Project to raze 4 dams on the California-Oregon line crosses an obstacle


This March 3, 2020 file photo shows the Iron Gate Dam, power plant and spillway on the lower Klamath River near Hornbrook, California. A proposal to demolish four dams on the lower Klamath River advanced on Thursday, June 17, 2021, when federal regulators allowed the utility company that operates them to step out of its license.

Gillian Flaccus / AP

A proposal to bring down four hydroelectric dams near the California-Oregon border on Thursday lifted a major regulatory hurdle, paving the way for the largest dam demolition project in U.S. history to save the migratory salmon at risk.

The action by the Federal Energy Regulatory Commission comes after the demolition proposal nearly collapsed last summer, but a new deal and additional funding has kicked it back in. Thursday’s decision will allow the utility that manages the dams, PacifiCorp, to jointly transfer its hydroelectric license to the nonprofit Klamath River Renewal Corporation in Oregon and California.

Regulators have yet to approve the actual surrender of the license. Removal of the dam could begin in 2023.

The lower Klamath River tribes who saw the salmon struggle applauded the move. Salmon are central to the culture, beliefs and diet of half a dozen regional tribes, including the Yurok and Karuk – the two parties to the agreement – and they have suffered deeply from this loss.

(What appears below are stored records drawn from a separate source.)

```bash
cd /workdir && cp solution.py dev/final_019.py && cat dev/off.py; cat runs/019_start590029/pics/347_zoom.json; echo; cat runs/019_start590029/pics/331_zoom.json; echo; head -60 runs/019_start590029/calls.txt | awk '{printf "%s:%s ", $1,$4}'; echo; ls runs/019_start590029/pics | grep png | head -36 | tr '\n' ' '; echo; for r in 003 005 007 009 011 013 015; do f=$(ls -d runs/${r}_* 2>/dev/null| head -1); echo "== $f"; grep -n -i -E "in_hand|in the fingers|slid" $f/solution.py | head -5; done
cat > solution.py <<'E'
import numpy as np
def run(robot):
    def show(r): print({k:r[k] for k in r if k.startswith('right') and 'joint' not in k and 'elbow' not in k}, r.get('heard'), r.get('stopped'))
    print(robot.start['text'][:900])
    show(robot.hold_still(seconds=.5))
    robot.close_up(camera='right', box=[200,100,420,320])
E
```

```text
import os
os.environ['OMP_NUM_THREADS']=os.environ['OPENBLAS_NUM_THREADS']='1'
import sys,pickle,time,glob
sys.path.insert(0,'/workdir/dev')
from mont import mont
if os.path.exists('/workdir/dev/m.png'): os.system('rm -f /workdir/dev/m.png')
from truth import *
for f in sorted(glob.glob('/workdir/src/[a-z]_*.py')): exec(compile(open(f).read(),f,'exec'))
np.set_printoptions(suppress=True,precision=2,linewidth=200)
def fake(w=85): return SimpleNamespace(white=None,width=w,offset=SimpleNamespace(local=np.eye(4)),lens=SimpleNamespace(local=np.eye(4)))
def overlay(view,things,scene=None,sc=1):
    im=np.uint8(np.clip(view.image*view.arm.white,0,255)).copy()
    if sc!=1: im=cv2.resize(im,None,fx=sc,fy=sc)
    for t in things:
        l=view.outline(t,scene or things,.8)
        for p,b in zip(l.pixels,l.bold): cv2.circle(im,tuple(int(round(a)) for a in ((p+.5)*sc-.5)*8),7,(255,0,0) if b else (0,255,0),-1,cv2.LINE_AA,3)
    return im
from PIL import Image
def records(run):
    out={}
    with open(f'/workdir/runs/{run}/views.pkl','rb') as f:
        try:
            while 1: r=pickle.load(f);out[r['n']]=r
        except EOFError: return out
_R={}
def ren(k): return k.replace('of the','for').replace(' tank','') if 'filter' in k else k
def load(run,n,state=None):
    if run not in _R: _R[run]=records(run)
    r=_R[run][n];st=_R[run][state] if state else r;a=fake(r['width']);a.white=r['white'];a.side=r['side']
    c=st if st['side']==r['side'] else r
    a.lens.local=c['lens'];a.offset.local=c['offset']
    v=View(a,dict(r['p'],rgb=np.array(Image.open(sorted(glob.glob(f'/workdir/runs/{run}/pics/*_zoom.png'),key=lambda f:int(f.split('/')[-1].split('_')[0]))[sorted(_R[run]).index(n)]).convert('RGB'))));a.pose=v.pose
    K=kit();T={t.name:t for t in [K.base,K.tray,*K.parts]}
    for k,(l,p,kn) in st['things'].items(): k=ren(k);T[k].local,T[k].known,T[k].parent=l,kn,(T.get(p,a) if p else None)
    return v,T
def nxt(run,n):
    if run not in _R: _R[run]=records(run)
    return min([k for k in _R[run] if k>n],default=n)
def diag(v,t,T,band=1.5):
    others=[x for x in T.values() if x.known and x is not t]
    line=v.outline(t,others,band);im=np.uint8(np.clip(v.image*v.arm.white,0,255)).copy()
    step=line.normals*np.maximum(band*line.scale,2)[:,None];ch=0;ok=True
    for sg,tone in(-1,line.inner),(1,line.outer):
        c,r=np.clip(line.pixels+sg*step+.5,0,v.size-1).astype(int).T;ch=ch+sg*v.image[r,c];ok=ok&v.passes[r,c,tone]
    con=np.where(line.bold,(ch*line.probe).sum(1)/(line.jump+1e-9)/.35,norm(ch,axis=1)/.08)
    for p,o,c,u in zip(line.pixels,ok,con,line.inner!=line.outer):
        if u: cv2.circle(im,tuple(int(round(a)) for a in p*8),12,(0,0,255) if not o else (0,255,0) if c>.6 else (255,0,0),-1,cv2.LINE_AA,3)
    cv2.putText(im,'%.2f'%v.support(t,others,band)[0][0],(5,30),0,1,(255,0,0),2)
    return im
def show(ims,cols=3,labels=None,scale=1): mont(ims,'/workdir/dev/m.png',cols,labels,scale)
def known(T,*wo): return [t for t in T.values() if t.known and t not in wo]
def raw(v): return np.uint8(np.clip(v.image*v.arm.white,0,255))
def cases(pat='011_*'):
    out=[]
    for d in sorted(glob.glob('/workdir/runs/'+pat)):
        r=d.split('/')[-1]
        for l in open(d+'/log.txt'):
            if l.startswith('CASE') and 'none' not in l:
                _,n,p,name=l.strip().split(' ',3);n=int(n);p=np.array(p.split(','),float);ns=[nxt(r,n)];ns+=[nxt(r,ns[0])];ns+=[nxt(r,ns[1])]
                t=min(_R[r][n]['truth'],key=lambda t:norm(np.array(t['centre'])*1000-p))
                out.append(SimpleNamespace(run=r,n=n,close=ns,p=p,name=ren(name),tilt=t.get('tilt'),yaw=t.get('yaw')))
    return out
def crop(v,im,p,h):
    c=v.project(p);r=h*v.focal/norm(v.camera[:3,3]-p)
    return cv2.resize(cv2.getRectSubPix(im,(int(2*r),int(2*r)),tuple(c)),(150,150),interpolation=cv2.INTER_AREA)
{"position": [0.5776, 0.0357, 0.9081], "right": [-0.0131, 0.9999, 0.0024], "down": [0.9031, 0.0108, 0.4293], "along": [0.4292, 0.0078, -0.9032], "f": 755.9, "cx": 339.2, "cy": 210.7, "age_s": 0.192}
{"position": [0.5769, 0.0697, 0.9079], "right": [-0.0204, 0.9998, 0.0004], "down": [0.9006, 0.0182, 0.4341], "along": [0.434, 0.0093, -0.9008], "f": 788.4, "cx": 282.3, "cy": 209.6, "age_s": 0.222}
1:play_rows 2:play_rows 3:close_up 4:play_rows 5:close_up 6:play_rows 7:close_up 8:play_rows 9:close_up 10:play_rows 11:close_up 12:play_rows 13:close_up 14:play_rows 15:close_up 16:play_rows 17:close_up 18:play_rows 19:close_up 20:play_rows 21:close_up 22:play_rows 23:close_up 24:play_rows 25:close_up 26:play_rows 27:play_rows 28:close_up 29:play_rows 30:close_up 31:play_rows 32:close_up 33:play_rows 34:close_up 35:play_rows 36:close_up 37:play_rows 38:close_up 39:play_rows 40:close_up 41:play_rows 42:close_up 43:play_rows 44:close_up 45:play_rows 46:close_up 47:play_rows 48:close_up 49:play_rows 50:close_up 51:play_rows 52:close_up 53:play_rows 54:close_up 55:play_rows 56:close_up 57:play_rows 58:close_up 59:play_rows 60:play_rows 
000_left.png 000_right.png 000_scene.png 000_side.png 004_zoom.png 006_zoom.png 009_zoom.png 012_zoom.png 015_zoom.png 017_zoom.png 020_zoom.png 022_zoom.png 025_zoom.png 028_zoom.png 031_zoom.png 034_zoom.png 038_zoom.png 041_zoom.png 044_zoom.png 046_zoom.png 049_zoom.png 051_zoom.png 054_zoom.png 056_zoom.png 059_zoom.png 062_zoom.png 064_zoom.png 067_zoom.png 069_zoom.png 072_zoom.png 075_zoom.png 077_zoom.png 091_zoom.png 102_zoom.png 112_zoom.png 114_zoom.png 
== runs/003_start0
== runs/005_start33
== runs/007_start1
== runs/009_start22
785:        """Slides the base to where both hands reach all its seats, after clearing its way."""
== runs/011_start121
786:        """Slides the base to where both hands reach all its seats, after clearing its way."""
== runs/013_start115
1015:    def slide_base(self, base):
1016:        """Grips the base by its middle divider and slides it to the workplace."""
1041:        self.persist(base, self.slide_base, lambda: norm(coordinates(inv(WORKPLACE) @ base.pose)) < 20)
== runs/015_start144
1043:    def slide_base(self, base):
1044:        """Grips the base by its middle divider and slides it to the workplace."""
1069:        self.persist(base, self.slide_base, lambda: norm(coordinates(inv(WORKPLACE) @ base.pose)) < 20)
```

This week, California accepted a petition to add Klamath-Trinity River spring chinook salmon to the state’s endangered species list.

The aging dams were built before current environmental regulations and essentially cut the 253 mile (407 kilometers long) river in half for migrating salmon, whose numbers are in freefall.

Coho salmon in the river are listed as threatened under federal and California laws, and their population has fallen from 52% to 95%. Spring chinook, once the largest run in Klamath Basin, has declined by 98%.

The fall chinook, the last to persist in significant numbers, have been so meager in recent years that the Yurok Tribe called off the fishery for the first time in memory. In 2017, they bought fish from a grocery store for their annual salmon festival.

Another tribe, the Karuk Tribe, said in a statement that the regulators’ decision “reflects the hard work of our partnership with PacifiCorp, California, Oregon and the Yurok Tribe. After the massive fish kills this year, we need to remove the dams more than ever. “

The dams do not store agricultural water, are not used for flood control, and are not part of the 200,000-acre Klamath Project, a more northerly irrigation project that straddles the Oregon-California border. Removing the structures would affect homeowners who live around the man-made lakes created by the dams.

If the dams remained, PacifiCorp would likely have to spend hundreds of millions of dollars to modernize the structures to comply with today’s environmental laws. As it stands, the utility has stated that the electricity produced by the dams is no longer a significant part of its electricity portfolio.

The demolition proposal fell through last summer after regulators initially refused to allow PacifiCorp to exit the project entirely.

A new plan unveiled in November appears to address concerns from regulators that the nonprofit overseeing the demolition would struggle if there were cost overruns or liability issues.

The new plan makes Oregon and California equal partners in demolition with the Klamath River Renewal Corporation and adds $ 45 million to the project’s $ 450 million budget. States and PacifiCorp, which is owned by billionaire Warren Buffett’s Berkshire Hathaway company, will each provide one-third of the additional funds.